A Sabedoria Silenciosa de Edson Moreira
A Sabedoria Silenciosa de Edson Moreira
Aos 74 anos, Edson Moreira caminha com passos lentos, mas firmes, pelos corredores da Universidade Sénior de Coimbra. Leva debaixo do braço uma pasta de couro envelhecida e, no rosto, um olhar tranquilo de quem já leu o mundo com os olhos e o coração. Reformado do ensino secundário, onde lecionou Filosofia durante quase quatro décadas, Edson recusa-se a parar. “Quem pensa, vive”, costuma dizer. E é por isso que todas as quartas-feiras ele oferece, como voluntário, aulas abertas de filosofia para seniores, com uma dedicação que não conhece aposentadoria.
Natural de Viseu, cresceu numa casa modesta onde os livros partilhavam espaço com os tachos e panelas da cozinha. O pai, sapateiro, e a mãe, doméstica, ensinavam-lhe que o saber era o único bem que ninguém lhe podia tirar. Edson descobriu cedo o gosto por pensar — não apenas saber coisas, mas entender por que as coisas são como são. Aristóteles, Platão, Simone Weil, Agostinho da Silva — todos esses nomes tornaram-se companheiros ao longo dos anos.
Na juventude, os colegas chamavam-lhe “o filósofo do silêncio”. Não por ser calado, mas porque escutava mais do que falava, e quando falava, deixava as palavras pairar no ar como folhas que caem devagar.
“O mundo corre demais e pensa de menos”, costuma dizer, enquanto ajeita os óculos no nariz. Na universidade sénior, suas aulas não são apenas lições — são conversas à volta de ideias, onde os alunos se redescobrem através da dúvida e da escuta.
Edson acredita que a filosofia é mais necessária do que nunca. “Não é um luxo, é uma bússola”, afirma com convicção. Para ele, ensinar filosofia aos mais velhos é uma espécie de regresso: muitos alunos redescobrem perguntas que tinham deixado para trás. “Aos 20 queremos respostas. Aos 70, voltamos a querer perguntas.” E ele adora estar ali, a provocar essas interrogações.
A turma é pequena, mas fiel. Alguns vêm por curiosidade, outros por saudade dos tempos de escola, e há ainda quem venha só pelo prazer de escutar Edson falar sobre o sentido da vida, a ética do cuidado ou a beleza do pensamento livre. Ele nunca impõe ideias, apenas semeia dúvidas e colhe silêncios atentos.
Em casa, Edson vive só, rodeado de livros e discos de jazz. Não teve filhos, mas diz que tem muitos “filhos do pensamento” espalhados por aí.
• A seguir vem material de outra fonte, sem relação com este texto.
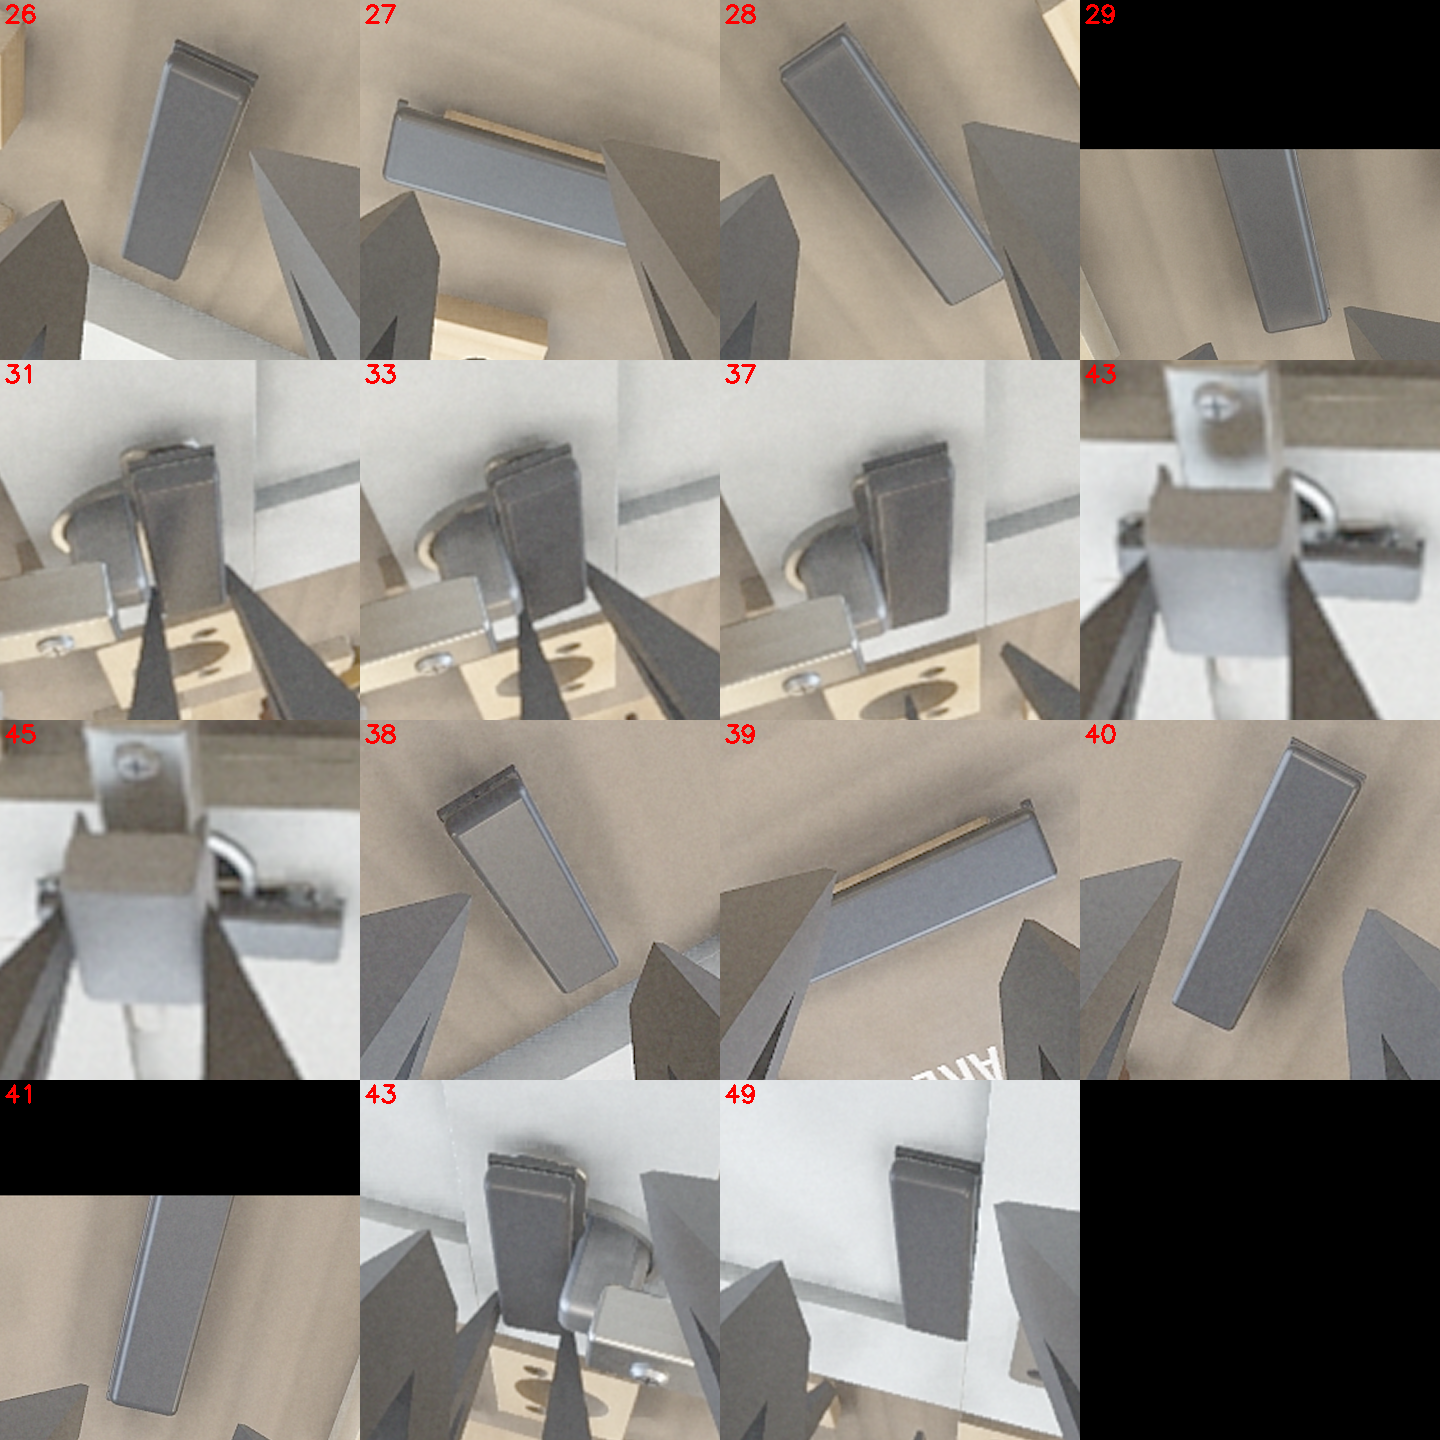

De vez em quando, recebe cartas de antigos alunos, agora adultos feitos, agradecendo pelas conversas que mudaram o rumo de suas vidas.
Guarda todas numa gaveta, junto com um recorte de jornal antigo onde um jornalista o chamou de “o homem que ensina a pensar devagar”. Gosta desse título. Sorri sempre que o lê. Para ele, pensar devagar é resistir ao barulho do mundo.
E entre uma chávena de chá e outra, repete uma frase que já virou o seu lema:
“A Filosofia é a mãe de todos os conhecimentos — e nenhuma mãe abandona os seus filhos.”
Hoje, Edson Moreira é mais do que um professor reformado. É um farol discreto num tempo de pressa. Um homem que, mesmo sem palco nem manchete, continua a ensinar que há sabedoria na dúvida, e que pensar... ainda é um ato de esperança.